During both his terms, Reynoso served as chair of the City Council's Committee on Sanitation & Solid Waste Management.[3] He also co-chaired the Council's Progressive Caucus.
Political positions
Ideologically, Reynoso is a progressive.[3][6] At age 22, before his election to the City Council, he co-founded New Kings Democrats, a progressive reform-oriented grouping of the Brooklyn Democratic Party; the faction has struggled for control of the borough's party organization, clashing with bossesVito Lopez and Rodneyse Bichotte Hermelyn.[6][7][8]
Housing and land use
In 2019, as a city councilmember, Reynoso proposed a plan to create new historic districts to limit development in Bushwick, preserve manufacturing zoning, and allow no more than 2,000 new housing units, all at below-market rates (in contrast to a plan by Mayor Bill de Blasio to allow 5,613 new units of housing, including 1,873 units permanently earmarked for below-market-rate).[9]
In November 2021, upon winning election as borough president, Reynoso criticized past mayors for what he called overdevelopment, and that he wanted to "empower community boards to dictate what their communities look like in 10 years."[3] However, in 2023 and 2024, Reynoso supported more housing construction,[10][11] and proposed plans to upzone Brooklyn to permit more housing.[12][13] He also criticized NIMBYism and efforts to block housing construction based on notions of "neighborhood character."[10][11] In November 2023, he criticized Mayor Eric Adams for slow progress on addressing the New York City housing crisis, and suggested that New York City should eliminate single-family-exclusive zoning.[14]

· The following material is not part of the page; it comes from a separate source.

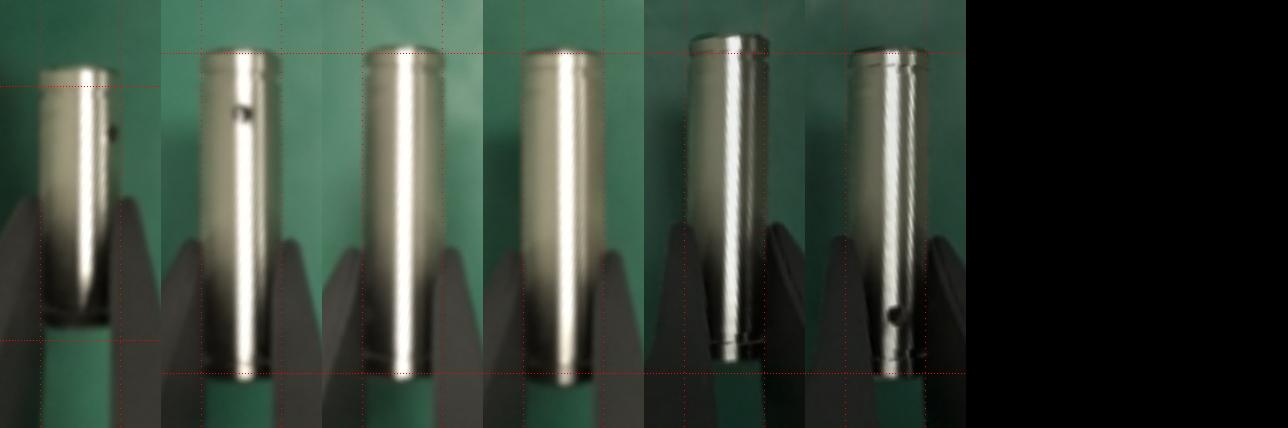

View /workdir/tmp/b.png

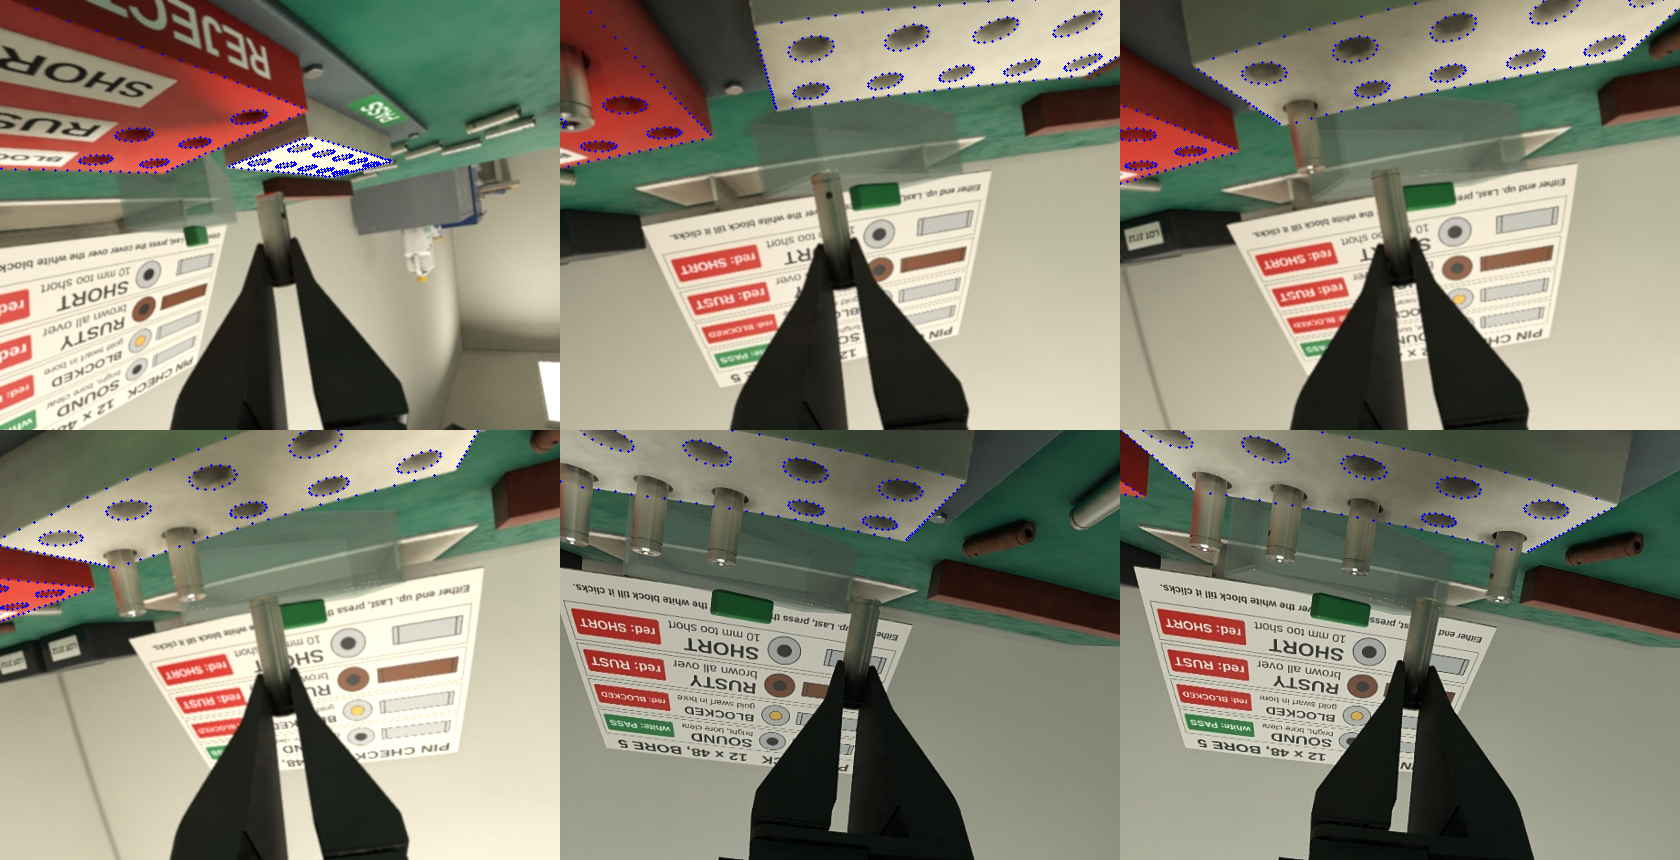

As a city councilmember and as Brooklyn BP, Reynoso has supported initiatives to protect the safety of pedestrians and bicyclists,[8] including Vision Zero.[15] He supports the end of parking minimums and has criticized illegal parking, such as double parking and parking on sidewalks, parks, and bike lanes.[8] In January 2022, six days into his tenure as borough president, Reynoso put an end to illicit parking on the Brooklyn Borough Hall plaza, ending the widely criticized practice of his predecessor Adams, who allowed his employees to illegally park their private vehicles across the plaza during his tenure.[8][16] In 2024, after a series of pedestrian deaths caused by turning cars at intersections, Reynoso and other Brooklyn elected officials called for universal daylighting.[15]
Crime and policing
On the Council, Reynoso was the lead sponsor of the Right to Know Act; the act require New York Police Department officers to hand out business cards with their name and rank to persons they stop, and to inform persons stopped by police of their right to decline a consent search.[3][17] The bill, passed in response to NYPD's use of stop-and-frisk, was enacted in 2017 and took effect in 2018.[17]
In 2019, Reynoso voted to support New York Mayor Bill de Blasio's plan to eventually close Rikers Island, the city's long-troubled jail complex, and replace it with newly constructed borough-based jails.[6][18]
Reynoso then easily won the November 2021 general election, defeating against Republican candidate Menachem M. Raitport and Voices for Change candidate Shanduke McPhatter.[3]
In October 2022, Reynoso fired his deputy borough president, Diana Richardson, a former Crown Heights assemblywoman, following a string of staff and constituent complaints about her behavior.[20]